Swift, T.  (2008).  Love Story. On Fearless [mp3].  Nashville, TN : Big Machine.

Swift, T. (2010).  Back to December.  On Speak Now [mp3].  Nashville, TN : Big Machine.

Swift, T. (2010).  Speak Now.  On Speak Now [mp3].  Nashville, TN : Big Machine.


[I know nothing about music.  I listen to it, but I’ve never been an audiophile and I have no idea how to go about writing a review for music, so these music reviews are mostly going to be really random and informal.]

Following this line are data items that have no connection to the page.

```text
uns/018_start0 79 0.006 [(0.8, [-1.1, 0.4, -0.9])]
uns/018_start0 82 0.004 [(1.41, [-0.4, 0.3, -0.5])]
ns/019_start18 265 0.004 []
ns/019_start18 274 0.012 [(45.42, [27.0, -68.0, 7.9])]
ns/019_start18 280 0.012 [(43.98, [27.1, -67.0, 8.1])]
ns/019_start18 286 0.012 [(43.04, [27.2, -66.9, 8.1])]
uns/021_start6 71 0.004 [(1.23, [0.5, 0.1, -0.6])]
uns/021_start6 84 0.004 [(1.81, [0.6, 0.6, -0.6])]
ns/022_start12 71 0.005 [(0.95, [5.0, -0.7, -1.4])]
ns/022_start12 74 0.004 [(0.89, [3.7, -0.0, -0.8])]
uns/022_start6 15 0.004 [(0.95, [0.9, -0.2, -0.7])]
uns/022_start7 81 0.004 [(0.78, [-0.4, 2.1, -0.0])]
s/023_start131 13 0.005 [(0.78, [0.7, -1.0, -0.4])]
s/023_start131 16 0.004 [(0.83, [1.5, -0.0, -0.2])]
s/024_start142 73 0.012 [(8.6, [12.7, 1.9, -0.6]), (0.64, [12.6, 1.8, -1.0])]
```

Not having heard anything by Swift before (er, not while knowing it was her, in any case)  I pretty much tried to pick the most popular songs of hers (according to iTunes) that stood out when I listened to the clips.  Even so, my first impressions of the first few songs were “bland” – with the exception of Speak Now, which was catchy from the start.   The other two started to grow on me some as I listened to them on repeat, the chorus in Back to December and ? in Love Story, but generally they still feel very forgettable.  Both the music and the lyrics of Back to December and Love Story seem rather typical to me (love, break-ups, loneliness, controlling parents, etc.).

Speak Now is a little more interesting, the tune is bouncier and while it’s again about love, it’s more specifically about Swift interrupting a wedding The Graduate style.  It’s a rather self-centered wish-fulfillment story with plenty of mean girl type lyrics about the bride.  Still, it’s definitely catchy – did I mention that? – and while it may not challenge some of the more harmful cultural attitudes, it’s hardly the worse perpetuation of them either.  Personally, I found the idea that Juliet should be saved from being told what to do by running away with Romeo to be more disturbing – how are you going to get away from being controlled by running to someone else, rather than standing up for yourself? Or, at the very least, running away simply because you need to, not because a boy is waiting for you?

I dunno that I’d ever recommend Swift to anyone, but I’d definitely make sure her albums were in my collection.  Younger tweens may still like the music, but the lyrics are unlikely to appeal to them, and they are going to be less able to criticize the unhealthier part of them.